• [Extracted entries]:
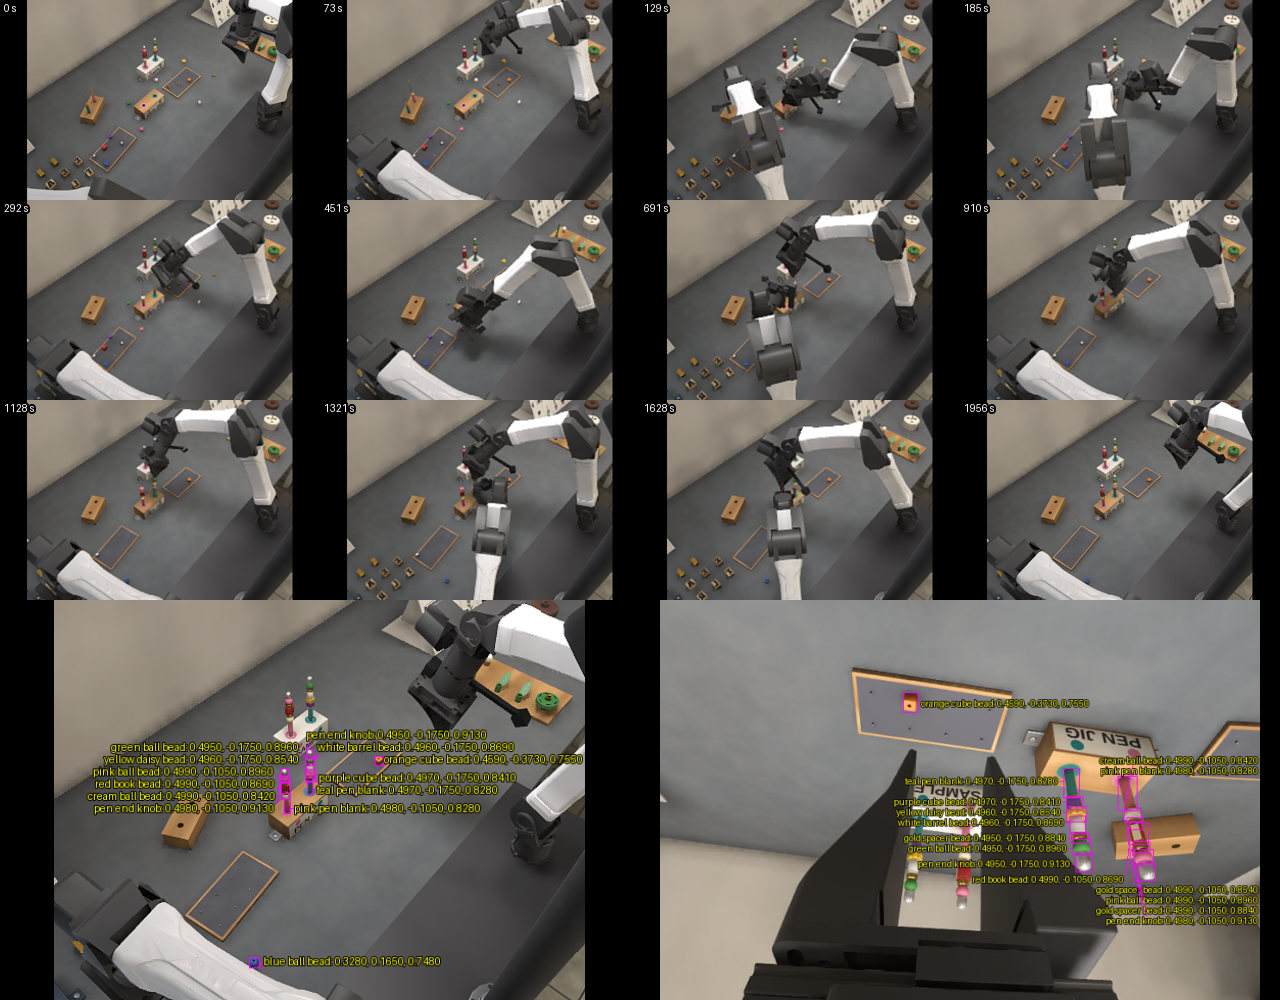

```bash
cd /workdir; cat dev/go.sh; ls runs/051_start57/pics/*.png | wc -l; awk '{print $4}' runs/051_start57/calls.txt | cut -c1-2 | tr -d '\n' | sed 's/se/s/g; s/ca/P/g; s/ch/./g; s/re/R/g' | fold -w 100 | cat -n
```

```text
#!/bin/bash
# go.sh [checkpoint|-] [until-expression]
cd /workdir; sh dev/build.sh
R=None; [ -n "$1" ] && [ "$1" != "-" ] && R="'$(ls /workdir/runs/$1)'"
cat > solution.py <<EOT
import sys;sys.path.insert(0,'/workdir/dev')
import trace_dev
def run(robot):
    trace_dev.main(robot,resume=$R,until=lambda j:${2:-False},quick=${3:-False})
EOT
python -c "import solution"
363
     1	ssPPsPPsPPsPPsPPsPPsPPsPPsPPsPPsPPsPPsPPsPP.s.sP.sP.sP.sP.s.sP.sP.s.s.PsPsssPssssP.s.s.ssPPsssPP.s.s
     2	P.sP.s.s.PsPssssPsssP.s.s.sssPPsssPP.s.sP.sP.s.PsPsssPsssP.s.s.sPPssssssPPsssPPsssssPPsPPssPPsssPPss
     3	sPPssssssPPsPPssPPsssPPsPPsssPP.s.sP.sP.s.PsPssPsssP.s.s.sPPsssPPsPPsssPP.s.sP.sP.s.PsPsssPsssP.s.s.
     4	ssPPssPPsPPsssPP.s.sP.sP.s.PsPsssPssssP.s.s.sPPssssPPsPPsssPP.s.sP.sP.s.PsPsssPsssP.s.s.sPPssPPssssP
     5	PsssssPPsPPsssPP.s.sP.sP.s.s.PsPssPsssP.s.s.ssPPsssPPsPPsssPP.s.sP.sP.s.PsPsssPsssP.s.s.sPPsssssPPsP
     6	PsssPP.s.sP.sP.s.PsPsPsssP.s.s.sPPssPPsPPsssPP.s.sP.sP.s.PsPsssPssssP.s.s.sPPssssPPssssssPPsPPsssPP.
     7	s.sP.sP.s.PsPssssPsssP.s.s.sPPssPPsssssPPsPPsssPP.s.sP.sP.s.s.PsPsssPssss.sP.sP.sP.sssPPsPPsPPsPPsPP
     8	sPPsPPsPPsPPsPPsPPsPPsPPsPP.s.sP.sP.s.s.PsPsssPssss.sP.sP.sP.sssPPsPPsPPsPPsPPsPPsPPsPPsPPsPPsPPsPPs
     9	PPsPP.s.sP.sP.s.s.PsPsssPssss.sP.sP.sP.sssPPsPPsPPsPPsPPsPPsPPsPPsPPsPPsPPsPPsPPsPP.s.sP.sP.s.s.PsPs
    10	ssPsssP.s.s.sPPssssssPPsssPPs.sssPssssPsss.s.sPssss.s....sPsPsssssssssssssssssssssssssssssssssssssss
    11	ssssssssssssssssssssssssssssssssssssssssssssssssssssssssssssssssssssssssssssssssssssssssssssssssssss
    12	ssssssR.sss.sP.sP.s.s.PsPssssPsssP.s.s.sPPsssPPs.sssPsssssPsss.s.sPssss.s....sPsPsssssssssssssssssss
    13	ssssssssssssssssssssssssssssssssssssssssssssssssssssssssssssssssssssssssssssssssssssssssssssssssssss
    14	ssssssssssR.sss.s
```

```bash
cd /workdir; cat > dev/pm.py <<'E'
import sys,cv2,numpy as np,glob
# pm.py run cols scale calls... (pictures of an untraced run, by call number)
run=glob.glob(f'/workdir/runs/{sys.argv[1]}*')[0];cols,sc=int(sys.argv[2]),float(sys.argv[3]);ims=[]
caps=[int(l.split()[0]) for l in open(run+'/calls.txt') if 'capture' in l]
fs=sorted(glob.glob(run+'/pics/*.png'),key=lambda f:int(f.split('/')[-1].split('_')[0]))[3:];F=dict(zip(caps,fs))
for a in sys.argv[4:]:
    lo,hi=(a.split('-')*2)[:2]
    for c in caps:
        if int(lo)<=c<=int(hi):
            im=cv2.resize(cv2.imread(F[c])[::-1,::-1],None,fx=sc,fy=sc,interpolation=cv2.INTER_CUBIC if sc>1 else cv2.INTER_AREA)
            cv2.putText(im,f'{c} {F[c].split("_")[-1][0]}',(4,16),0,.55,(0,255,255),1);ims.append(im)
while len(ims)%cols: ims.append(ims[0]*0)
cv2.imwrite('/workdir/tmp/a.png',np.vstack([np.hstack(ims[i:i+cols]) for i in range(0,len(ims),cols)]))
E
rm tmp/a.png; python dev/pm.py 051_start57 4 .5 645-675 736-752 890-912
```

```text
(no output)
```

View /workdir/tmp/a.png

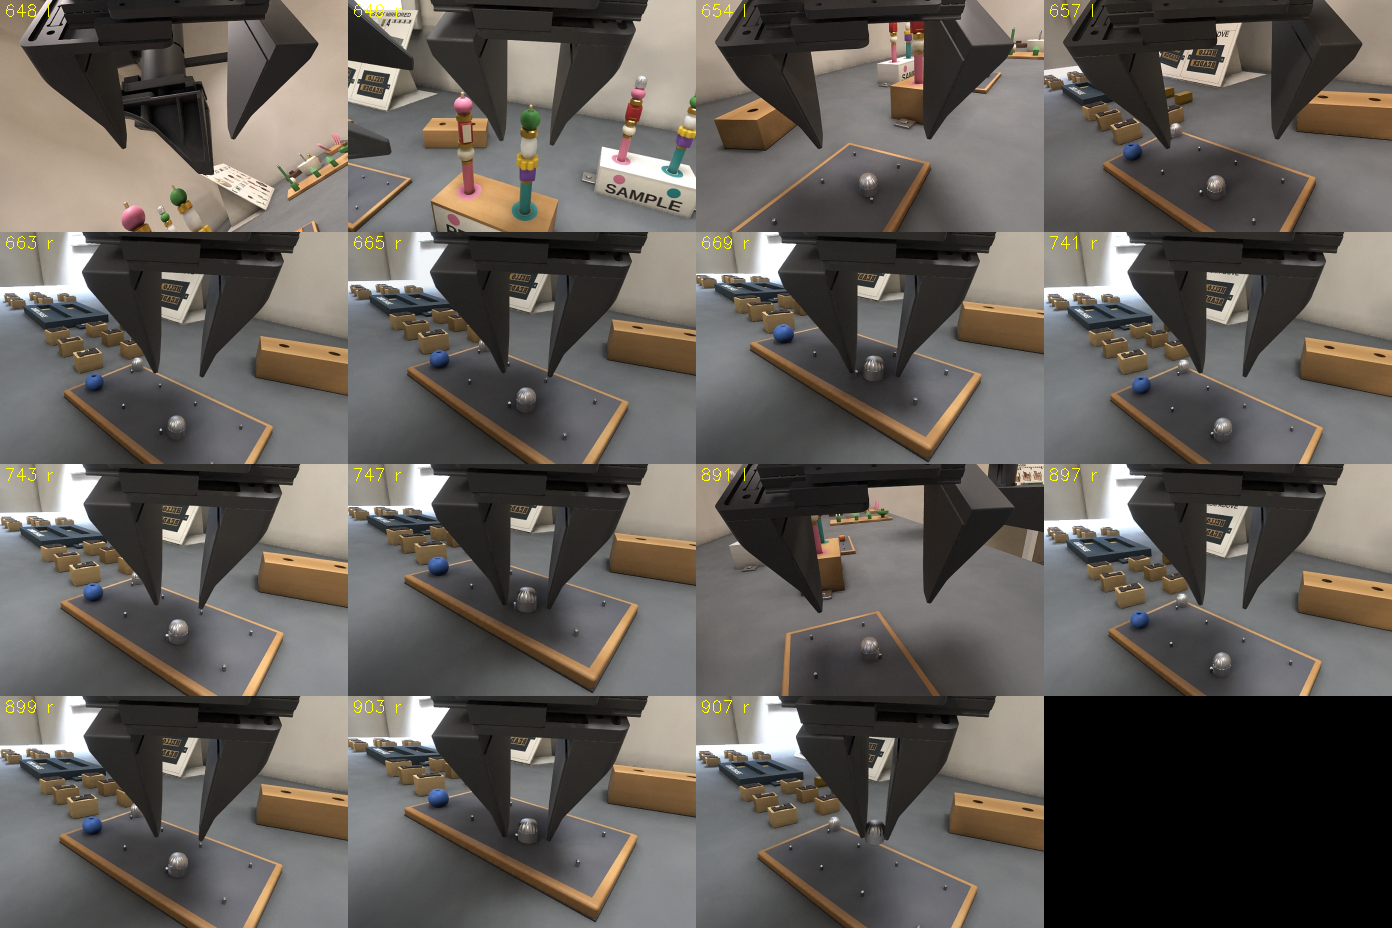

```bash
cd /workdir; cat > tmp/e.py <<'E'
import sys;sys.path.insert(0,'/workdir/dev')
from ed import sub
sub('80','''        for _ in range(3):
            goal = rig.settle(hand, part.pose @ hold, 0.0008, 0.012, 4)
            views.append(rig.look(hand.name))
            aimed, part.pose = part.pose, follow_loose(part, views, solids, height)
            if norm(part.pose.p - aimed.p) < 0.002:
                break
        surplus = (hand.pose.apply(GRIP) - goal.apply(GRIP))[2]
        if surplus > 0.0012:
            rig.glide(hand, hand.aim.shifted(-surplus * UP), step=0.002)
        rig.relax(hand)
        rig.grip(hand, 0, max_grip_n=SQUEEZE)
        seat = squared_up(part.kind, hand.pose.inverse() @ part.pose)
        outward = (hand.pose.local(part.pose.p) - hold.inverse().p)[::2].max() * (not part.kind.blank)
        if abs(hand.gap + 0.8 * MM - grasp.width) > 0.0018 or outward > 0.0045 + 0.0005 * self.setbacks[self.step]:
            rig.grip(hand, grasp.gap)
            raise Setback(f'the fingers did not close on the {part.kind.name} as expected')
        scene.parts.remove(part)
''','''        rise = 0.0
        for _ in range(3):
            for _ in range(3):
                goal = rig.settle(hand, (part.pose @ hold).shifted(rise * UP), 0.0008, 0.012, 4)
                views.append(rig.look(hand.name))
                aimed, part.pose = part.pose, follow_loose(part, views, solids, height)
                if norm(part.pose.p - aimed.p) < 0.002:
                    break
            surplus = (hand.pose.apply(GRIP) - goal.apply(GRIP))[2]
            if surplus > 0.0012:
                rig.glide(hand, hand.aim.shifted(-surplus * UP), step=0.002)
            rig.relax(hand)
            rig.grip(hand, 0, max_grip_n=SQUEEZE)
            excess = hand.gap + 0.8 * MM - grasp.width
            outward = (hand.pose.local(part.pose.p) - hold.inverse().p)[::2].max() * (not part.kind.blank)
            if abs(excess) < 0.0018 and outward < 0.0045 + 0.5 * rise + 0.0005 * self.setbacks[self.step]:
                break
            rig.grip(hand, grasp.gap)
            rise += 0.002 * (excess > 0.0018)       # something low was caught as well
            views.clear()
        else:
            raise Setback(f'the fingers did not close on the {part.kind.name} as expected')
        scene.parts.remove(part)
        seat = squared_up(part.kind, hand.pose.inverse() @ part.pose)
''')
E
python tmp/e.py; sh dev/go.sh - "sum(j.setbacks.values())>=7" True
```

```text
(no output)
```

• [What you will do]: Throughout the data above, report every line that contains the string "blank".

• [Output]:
        outward = (hand.pose.local(part.pose.p) - hold.inverse().p)[::2].max() * (not part.kind.blank)
            outward = (hand.pose.local(part.pose.p) - hold.inverse().p)[::2].max() * (not part.kind.blank)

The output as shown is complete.